3 Handy Habits to Minimise Your Risk Exposure

3 Handy Habits to Minimise Your Risk Exposure

First and foremost, when it comes to learning about forex – whether you’re a novice on the trading floor or consider yourself an experienced professional – arguably the most important lesson you need to know is how to understand risk. After all, while this market enables you to make big wins, there’s also a high possibility of facing big losses too. It’s crucial, therefore, that you understand how to reduce your exposure to risk in order to reap the potential rewards.

So, in today’s blog post, we’re offering up 3 handy forex trading tips on how to establish a set of trading habits to reduce your risk exposure – helping you make safer, more thought-through trades and increasing your chances of success on the market as a result.

Check, check and check again

 

When it comes to forex trading, arguably the most important habit to adopt is to ensure you check, check and check again.

As a result of forex’s globally interconnected online trading platform, digital trading has never been easier.
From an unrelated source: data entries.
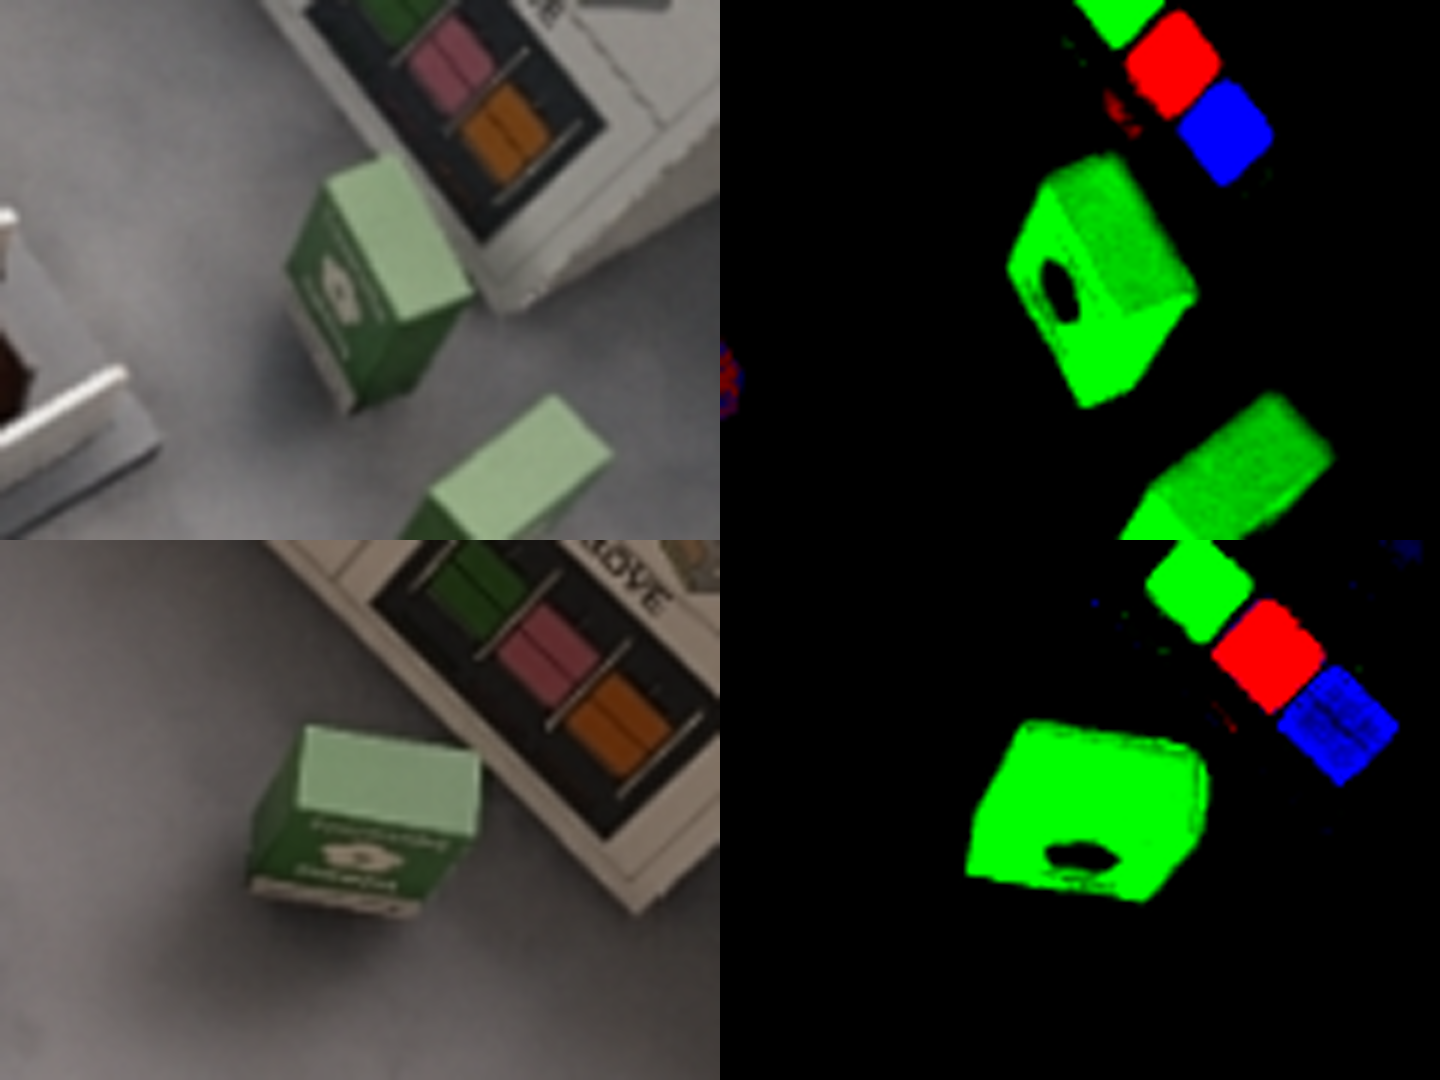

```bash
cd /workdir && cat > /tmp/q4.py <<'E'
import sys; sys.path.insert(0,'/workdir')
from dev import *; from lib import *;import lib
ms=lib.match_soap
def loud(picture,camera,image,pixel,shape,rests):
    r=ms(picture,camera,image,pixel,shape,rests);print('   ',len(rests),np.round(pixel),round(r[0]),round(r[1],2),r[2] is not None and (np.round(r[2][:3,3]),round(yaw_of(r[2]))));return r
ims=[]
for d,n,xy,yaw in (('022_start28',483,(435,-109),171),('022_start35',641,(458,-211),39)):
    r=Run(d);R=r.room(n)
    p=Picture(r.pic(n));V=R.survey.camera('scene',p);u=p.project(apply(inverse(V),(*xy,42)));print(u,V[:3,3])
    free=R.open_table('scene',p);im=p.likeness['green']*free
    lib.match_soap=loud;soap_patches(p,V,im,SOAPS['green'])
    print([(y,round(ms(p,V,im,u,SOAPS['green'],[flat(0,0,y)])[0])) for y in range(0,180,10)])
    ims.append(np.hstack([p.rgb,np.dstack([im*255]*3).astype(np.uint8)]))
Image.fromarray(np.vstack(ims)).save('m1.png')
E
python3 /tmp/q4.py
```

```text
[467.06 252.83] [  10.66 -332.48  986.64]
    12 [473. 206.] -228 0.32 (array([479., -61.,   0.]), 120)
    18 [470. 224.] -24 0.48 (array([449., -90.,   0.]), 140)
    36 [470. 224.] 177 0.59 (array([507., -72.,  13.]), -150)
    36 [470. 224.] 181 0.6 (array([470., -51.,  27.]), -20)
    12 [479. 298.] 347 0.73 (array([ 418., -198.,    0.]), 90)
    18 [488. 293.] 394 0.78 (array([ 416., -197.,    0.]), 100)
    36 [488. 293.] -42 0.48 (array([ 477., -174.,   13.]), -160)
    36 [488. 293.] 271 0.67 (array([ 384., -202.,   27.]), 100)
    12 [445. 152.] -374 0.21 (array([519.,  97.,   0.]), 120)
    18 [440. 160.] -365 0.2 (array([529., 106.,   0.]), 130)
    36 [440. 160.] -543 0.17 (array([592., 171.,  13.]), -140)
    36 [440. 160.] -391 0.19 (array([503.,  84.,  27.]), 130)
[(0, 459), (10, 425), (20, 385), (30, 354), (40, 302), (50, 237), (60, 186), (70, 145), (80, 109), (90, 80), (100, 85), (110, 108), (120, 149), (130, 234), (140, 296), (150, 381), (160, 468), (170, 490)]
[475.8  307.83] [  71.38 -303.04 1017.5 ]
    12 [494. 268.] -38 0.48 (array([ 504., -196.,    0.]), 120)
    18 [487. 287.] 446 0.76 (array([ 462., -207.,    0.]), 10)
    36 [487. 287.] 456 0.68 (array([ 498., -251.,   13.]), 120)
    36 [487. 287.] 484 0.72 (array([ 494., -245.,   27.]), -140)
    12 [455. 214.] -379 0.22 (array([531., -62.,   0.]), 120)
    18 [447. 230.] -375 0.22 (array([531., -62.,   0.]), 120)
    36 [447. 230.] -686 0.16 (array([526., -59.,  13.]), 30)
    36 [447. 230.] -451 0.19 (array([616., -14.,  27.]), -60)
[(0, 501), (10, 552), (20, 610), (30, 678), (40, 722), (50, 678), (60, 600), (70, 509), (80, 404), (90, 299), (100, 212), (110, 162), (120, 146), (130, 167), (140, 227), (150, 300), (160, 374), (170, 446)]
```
With the ease enabled by this electronic platform, there is an increased risk of error – mistakes that could be the difference between a successful or failed trade. Therefore, it’s vital that you triple check all your trades before placing them in order to avoid the potential for silly errors.

Additionally, be sure to regularly check your strategy against external, contextual factors such as a forex calendar and the latest current affairs and forex news, as this will prove to be useful and ultimately drive you to alter your strategy accordingly.

Don’t deviate from your plan

 

To be a successful trader, you must have an established forex strategy that you regularly use to inform your trades on a weekly, daily and hourly basis. While it can sometimes be tempting to stray from this and make emotional decisions in the heat of the moment, the reality is that this type of reactive trading is incredibly reckless and almost never pays off.

As a bare minimum, you need to have a strict plan to help you decide when to both enter and exit a trade, making sure you don’t deviate from these boundaries to limit possible temptations of often detrimental emotional trades and impulsive movements.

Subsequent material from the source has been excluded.